‘Hidden Figures,’ Is a Heroic Look at Jobs Well Done

The satisfying film follows three pioneering black women mathematicians at NASA.

If it were more purely about the workplace and less about the homefront, Hidden Figures might have an even stronger case for shining a light on unknown American history. The history in this case surrounds NASA and the lives of three black women who set a new standard for the status of African-Americans in the space program. The three women only occasionally overlap, but we meet them in an outstanding opening scene as they carpool to NASA’s Virginia site in the early 1960s. A minor problem stops the car, which is really no challenge given the mechanically minded women driving it; the ladies bide their time with jokes and easy, confident banter as they tinker with the engine. Then a police cruiser stops by, and the freeze that descends over the scene is immediate. The cop isn’t especially menacing; but these are black women and a white police officer in the Jim Crow South, and that is enough for instant watchfulness.
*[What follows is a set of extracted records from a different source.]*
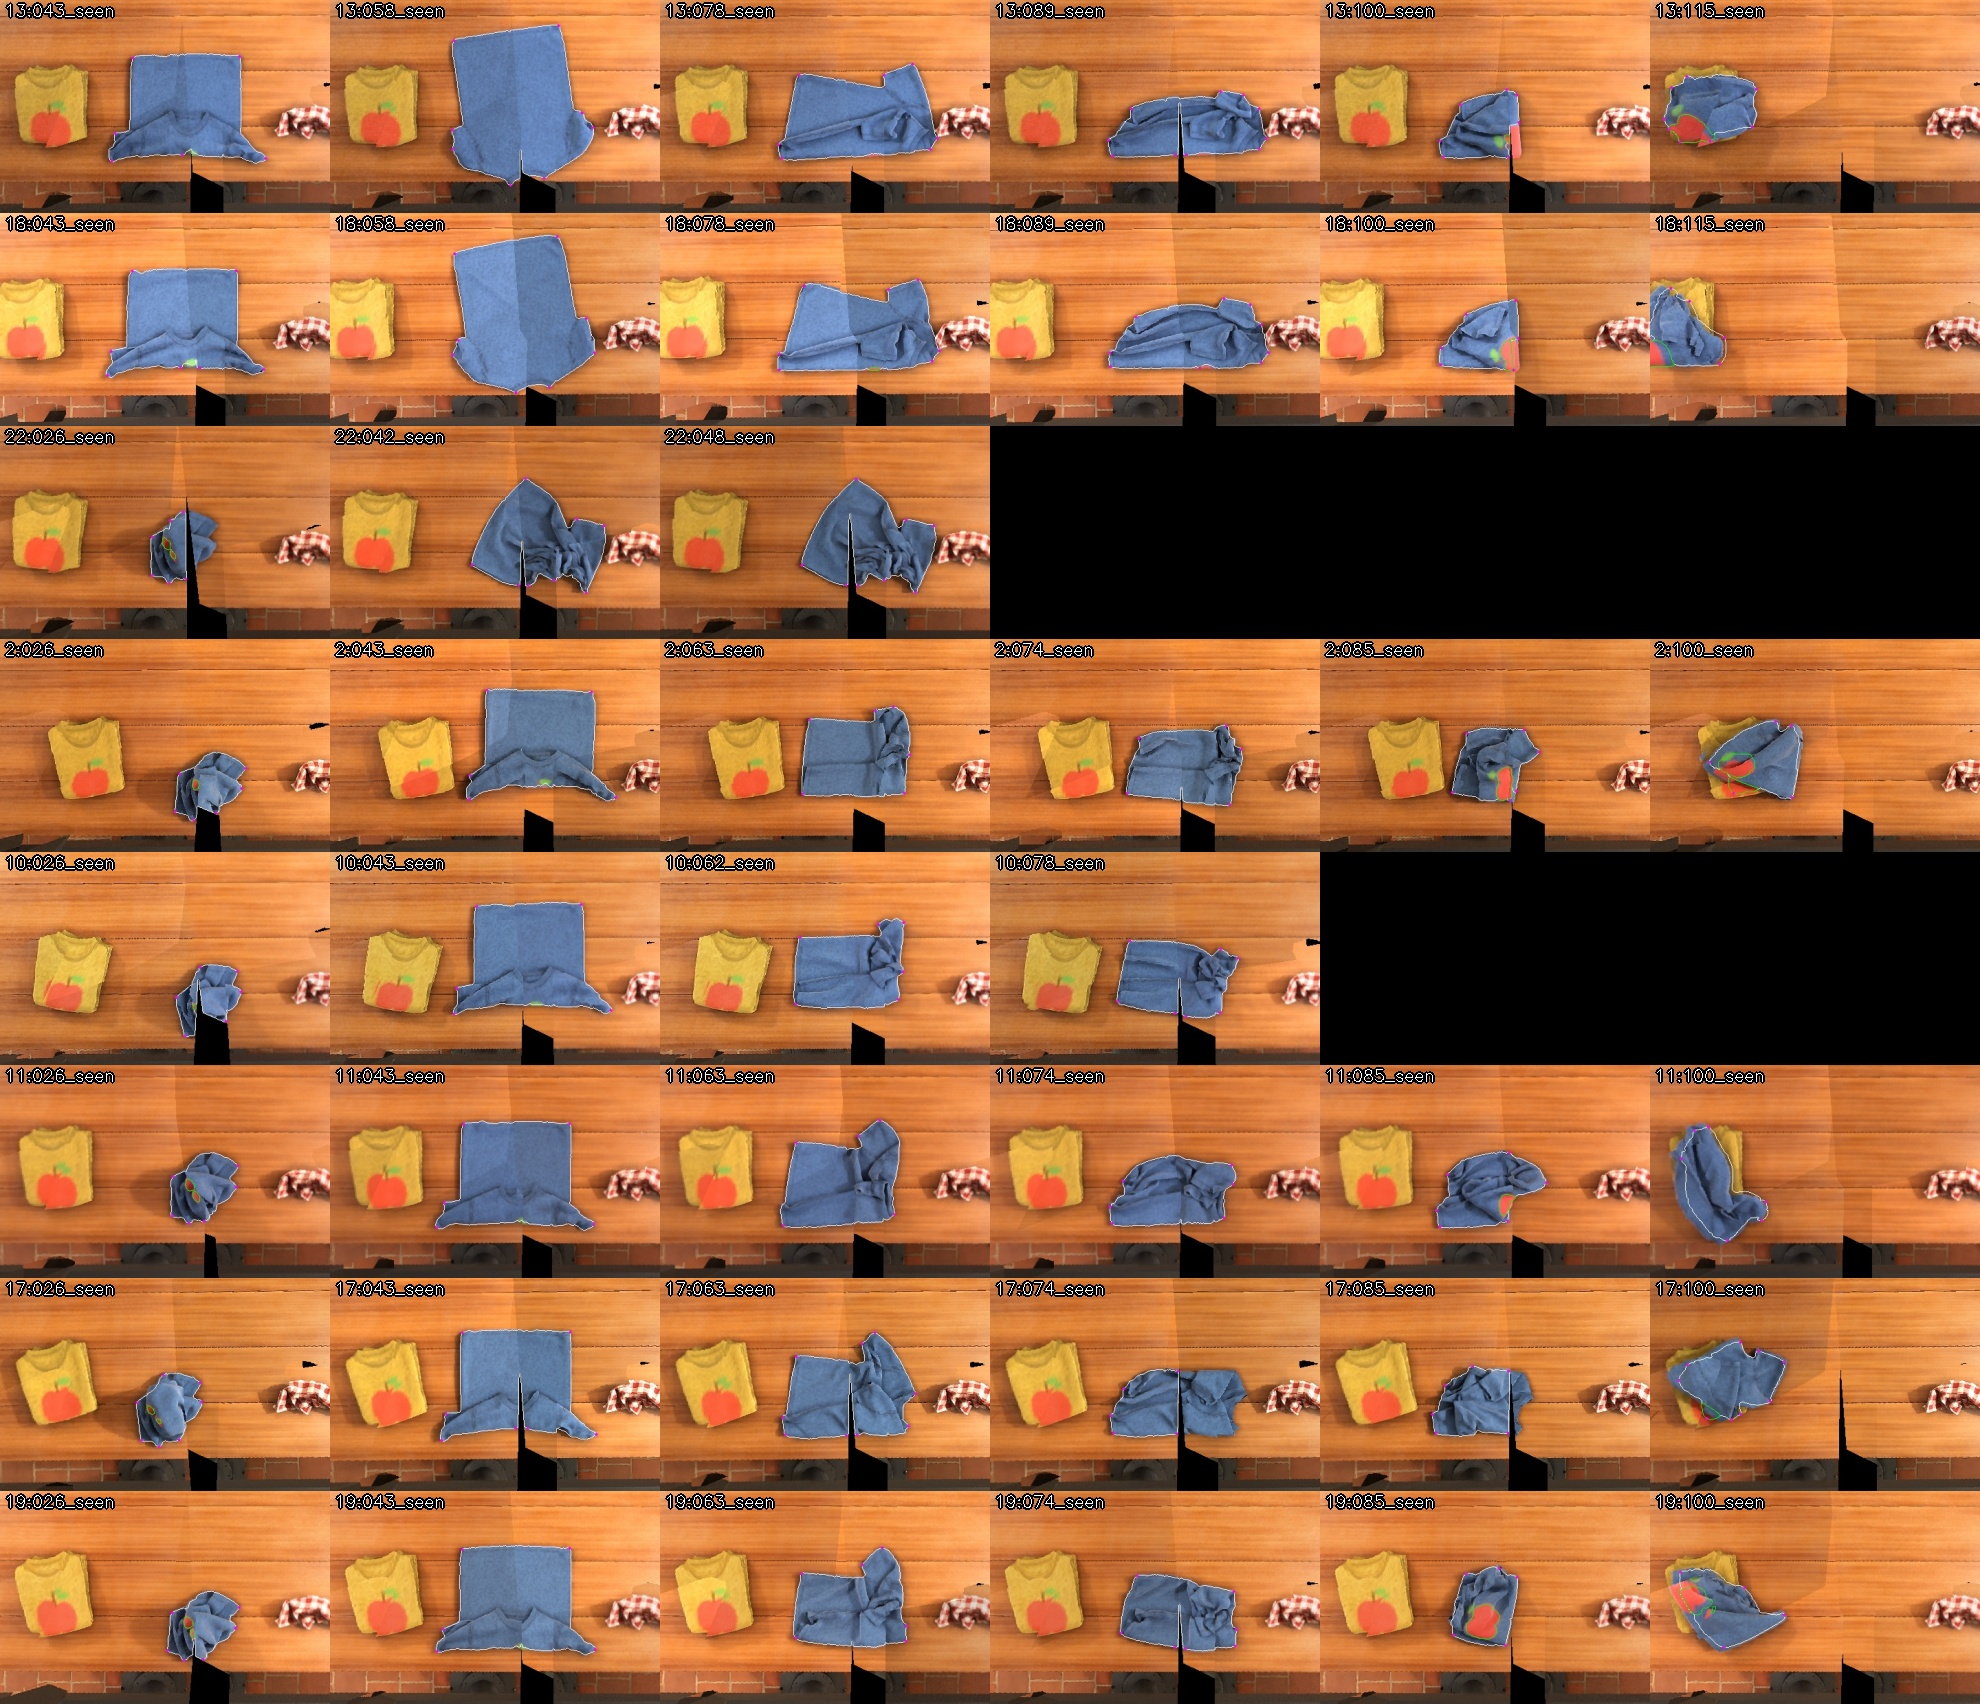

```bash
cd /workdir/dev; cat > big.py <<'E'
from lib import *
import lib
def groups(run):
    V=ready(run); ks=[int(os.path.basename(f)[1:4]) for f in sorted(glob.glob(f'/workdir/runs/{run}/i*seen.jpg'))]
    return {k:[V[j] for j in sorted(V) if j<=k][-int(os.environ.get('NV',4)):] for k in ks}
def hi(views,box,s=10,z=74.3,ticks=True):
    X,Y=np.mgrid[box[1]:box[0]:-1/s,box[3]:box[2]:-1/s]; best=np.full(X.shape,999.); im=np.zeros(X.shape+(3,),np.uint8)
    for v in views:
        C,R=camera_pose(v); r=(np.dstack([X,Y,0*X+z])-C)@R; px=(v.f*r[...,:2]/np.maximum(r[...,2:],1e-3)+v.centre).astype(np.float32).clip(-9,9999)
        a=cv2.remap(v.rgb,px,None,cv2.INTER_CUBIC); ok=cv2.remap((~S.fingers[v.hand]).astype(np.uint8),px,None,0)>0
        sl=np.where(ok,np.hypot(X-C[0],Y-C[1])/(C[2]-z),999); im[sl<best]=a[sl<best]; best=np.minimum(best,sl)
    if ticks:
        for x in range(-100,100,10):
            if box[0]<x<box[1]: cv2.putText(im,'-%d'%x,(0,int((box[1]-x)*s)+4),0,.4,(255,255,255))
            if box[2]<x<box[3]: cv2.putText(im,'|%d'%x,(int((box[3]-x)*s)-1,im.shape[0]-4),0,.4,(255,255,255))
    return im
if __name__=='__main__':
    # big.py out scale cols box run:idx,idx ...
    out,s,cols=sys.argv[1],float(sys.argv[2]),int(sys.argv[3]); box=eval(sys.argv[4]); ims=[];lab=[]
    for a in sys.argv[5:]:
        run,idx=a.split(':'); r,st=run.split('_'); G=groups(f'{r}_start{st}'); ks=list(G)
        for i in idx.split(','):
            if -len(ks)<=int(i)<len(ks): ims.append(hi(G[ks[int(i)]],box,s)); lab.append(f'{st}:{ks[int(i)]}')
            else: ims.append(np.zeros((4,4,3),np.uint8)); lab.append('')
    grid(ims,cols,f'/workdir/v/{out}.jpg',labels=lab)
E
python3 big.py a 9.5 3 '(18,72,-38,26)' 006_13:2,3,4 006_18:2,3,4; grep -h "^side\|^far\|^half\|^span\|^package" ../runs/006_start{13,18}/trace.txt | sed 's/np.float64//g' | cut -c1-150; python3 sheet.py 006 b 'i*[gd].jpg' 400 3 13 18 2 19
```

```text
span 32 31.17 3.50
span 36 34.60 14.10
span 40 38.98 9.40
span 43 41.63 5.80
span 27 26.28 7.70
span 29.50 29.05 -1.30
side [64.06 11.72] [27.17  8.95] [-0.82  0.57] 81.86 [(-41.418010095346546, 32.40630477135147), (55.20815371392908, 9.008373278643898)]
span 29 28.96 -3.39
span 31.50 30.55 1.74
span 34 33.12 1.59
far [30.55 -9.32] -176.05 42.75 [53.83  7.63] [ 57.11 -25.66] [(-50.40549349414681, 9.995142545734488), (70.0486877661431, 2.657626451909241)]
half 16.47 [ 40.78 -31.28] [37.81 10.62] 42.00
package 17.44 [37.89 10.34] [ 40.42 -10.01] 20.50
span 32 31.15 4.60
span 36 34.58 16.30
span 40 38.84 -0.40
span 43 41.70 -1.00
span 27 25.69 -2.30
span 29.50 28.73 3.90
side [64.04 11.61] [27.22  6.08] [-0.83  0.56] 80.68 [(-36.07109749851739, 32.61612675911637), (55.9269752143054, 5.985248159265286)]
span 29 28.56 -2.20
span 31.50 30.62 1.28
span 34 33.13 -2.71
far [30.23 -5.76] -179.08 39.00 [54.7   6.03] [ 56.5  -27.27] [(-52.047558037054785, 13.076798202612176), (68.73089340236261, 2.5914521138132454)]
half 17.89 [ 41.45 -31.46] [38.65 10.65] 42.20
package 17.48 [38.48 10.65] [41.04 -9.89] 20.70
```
A terrific moment, which though defused sets the tone for what is to come. Throughout Hidden Figures the reality of being black and female is presented as a struggle that never ends. Taraji P. Henson plays Katherine G. Johnson, a former math prodigy hired as a “computer” for NASA. Promoted to work in the Space Task Group with a large room of white men, Johnson fights many of the film’s battles. Luckily, math is color-blind, a fact observed by her grouchily impressed boss, Kevin Costner; he’s aging into a solid character actor, and he turns into Ed Asner for the duration of this part. Jim Parsons, on break from The Big Bang Theory, plays the most skeptical of Johnson’s colleagues.

Another computer, Mary Jackson, is played by singer Janelle Monáe, who proves that her splendid turn in Moonlight was no accident. Jackson is determined to be an engineer, and gets swept upstairs in the rush to beat the Soviets to the moon (it’s intriguing to think that already-deserving African-Americans might have gotten opportunities faster because of the urgency of the space race). The third historical figure is Dorothy Vaughan, the supervisor of the “colored” computer department. Except she isn’t officially the supervisor, because—as her frosty boss (Kirsten Dunst) explains—NASA doesn’t award supervisory jobs to certain kinds of people. Octavia Spencer plays Vaughn with her usual razor-sharp ability to pass from comedy to “Are you effing kidding me with this?” steeliness.

The script, by Allison Schroeder and director Theodore Melfi, includes off-hours scenes for the three principals, which are less dynamic than the office material. One can imagine a leaner, tougher movie that focuses entirely on the professional lives of these women, since that is after all its point. The domestic scenes, which include the widowed Katherine’s interest in a military suitor (Mahershala Ali, the Oscar favorite from Moonlight), are soft by comparison. Hidden Figures also has a few too many feel-good moments that seem unlikely given the early-’60s setting—presumably included to give contemporary audiences a chance to vent about the stupid unfairness of a system that excluded some citizens from the American Dream, or at least made them use separate bathrooms while pursuing it.

The business of having a “colored” bathroom at NASA becomes a running storyline in the film, as Katherine Johnson must sprint across a large campus just to reach the washroom. The film plays this for comedy for a while—it’s a little too eager to go for cute jokes—but the device has a satisfying conclusion, whether or not the scene of Costner’s brusque boss demolishing the signs of segregation is a fabrication. What’s moving about Hidden Figures is not the big moments, but the simpler spectacle of people doing their jobs well (an underrated subject for movies), especially when “doing their jobs well” is made harder for them by a rigged system. That’s when work becomes heroic, whether or not a space race hangs in the balance. Hidden Figures, Rated PG. Opens Fri., Jan. 6 at various theaters.